"Monks, [likewise] before I attained supreme Enlightenment, while I was still a Bodhisatta, the thought occurred to me: 'This world, alas, has fallen into sore distress. There is being born, growing old, dying, passing over and being reborn. But from all this suffering, from decay and death, no way of release is apparent. Surely there must be some way of release discoverable from this suffering, this decay-and-death.'
"Then, monks, this thought occurred to me 'What being present does decay-and-death come to be? What conditions decay-and-death?' Then, monks, as I considered this thoroughly, the insight and comprehension dawned on me: 'Birth being present, death-and-decay comes to be; decay-and-death is conditioned by birth.' Then the thought occurred to me: 'What being present does birth come to be? What conditions birth?... becoming... grasping... craving... feeling... contact... the six sense-bases... name-form... consciousness... (kamma-) formations?...' Then, as I considered this thoroughly, the insight and comprehension dawned on me: 'Ignorance being present the formations come to be; the formations are conditioned by ignorance.' And so we have it like this: 'Conditioned by ignorance are the formations, conditioned by the formations is consciousness... So there comes about the arising of this entire mass of suffering.'
"'Arising, arising!' — At this thought, monks, there arose in me, concerning things unheard of before, vision, knowledge, understanding, light.
"Then, monks, the thought occurred to me: 'By the absence of what does decay-and-death not come to be?' Then, monks, as I considered this thoroughly, the insight and comprehension dawned on me: 'In the absence of birth, decay-and-death does not come to be; from the ceasing of birth comes the ceasing of decay-and-death... becoming... grasping... craving... feeling... contact... the six sense-bases... name-form... consciousness... the formations... by the ceasing of ignorance comes the ceasing of the formations... So comes about the cessation of this entire mass of suffering.'
"'Cessation, cessation!' — At this thought, monks, there arose in me, concerning things unheard of before, vision, knowledge, understanding, light."
- Sakyamuni. The designation is found here only in the superscription, and is rare in the Pali Canon (Childers in his dictionary deprecates its use in Western writings), though later frequently used in Mahaayaana writings to distinguish the Buddha Gotama (Sanskrit Gautama) from other Buddhas there referred to. Here too, other Buddhas have just been mentioned (see n. 2).

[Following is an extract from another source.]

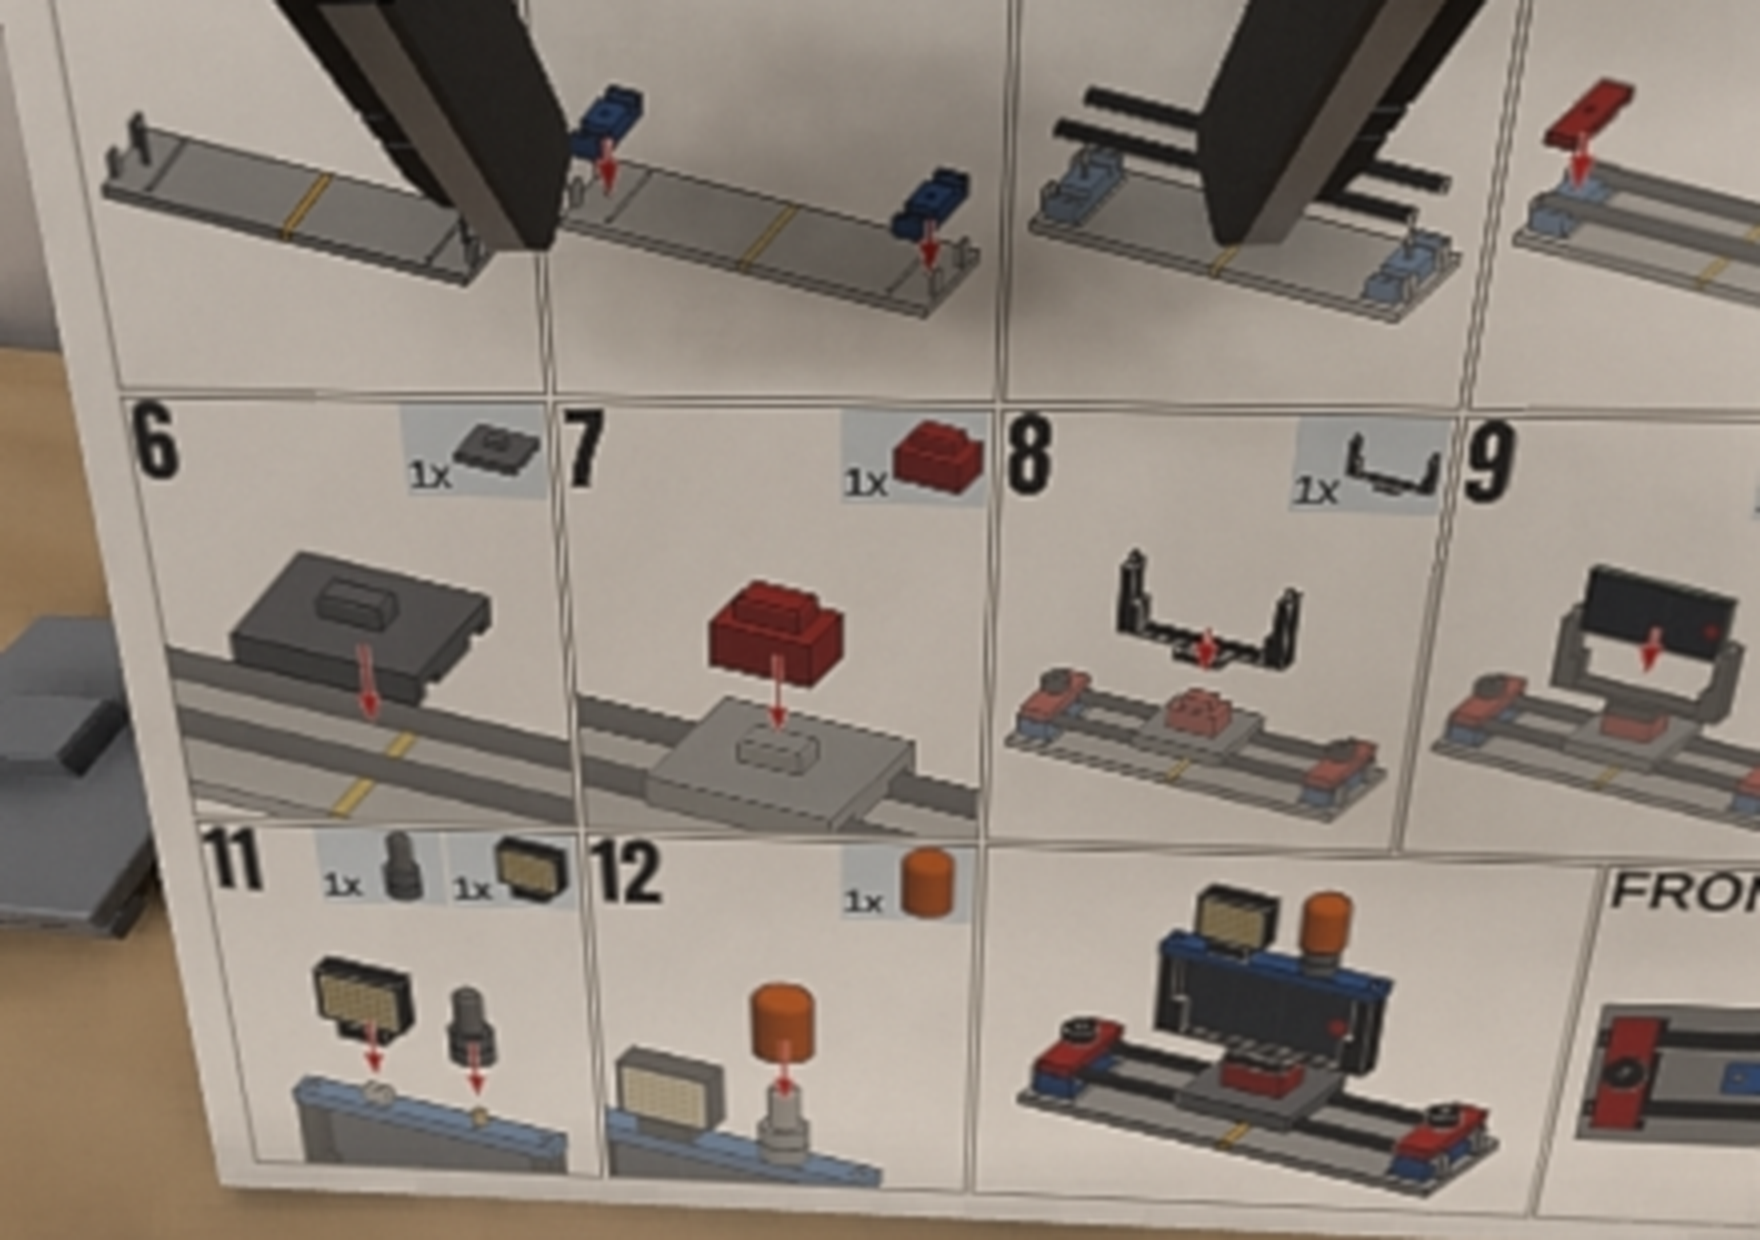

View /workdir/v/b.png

- Preceding sections have told the same story about Gotama's predecessors, the Buddhas Vipassii, Sikhii, Vessabhu, Kakusandha, Ko.naagamma, and Kassapa. All those who attain Buddhahood are assumed to undergo the same basic experiences, at immense intervals of time.
- This term, in Theravaada Buddhism, is applied to one who is on his way to becoming a Buddha, thus normally to Gotama before his enlightenment (but also to the previous Buddhas mentioned in n. 2, before their enlightenment). The more famous Sanskrit term Bodhi-sattva means literally "Enlightenment-Being." It may however be a false Sanskritization for Bodhi-sakta (which would also be Bodhi-satta in Pali) "one who is attached to or desires to gain Enlightenment." See relevant article in EB [Encyclopaedia of Buddhism, Colombo 1961], and Har Dayal, The Bodhisattva Doctrine in Buddhist Sanskrit Literature, London 1932. For an instance of Mahaayaana influence on the Theravaada commentarial tradition see also Bhikkhu Bodhi, The All-Embracing Net of Views (BPS 1978), pp. 49f, 254-330.
- Yoniso manasikaaraa: a frequent expression. Yoni (lit. "womb") means "source, foundation," etc. The modern idiom might be "investigation in depth."
- Sankhaaras, i.e., wholesome or unwholesome volitional activities of body, speech or mind (see BD [Buddhist Dictionary, by Ven. Nyaa.natiloka (2nd ed. by Ven. Nyaa.naponika, Colombo 1972)] s. v. sankhaara (I) 1.)
- Cakkhu: lit. "eye." "Knowledge with the sense of vision" (SA [Sa.myutta Nikaaya A.t.thakathaa (commentary)]).
- Ñaa.na: "As meaning what is known" (SA).
- Paññaa: "wisdom." As meaning "penetration" (SA).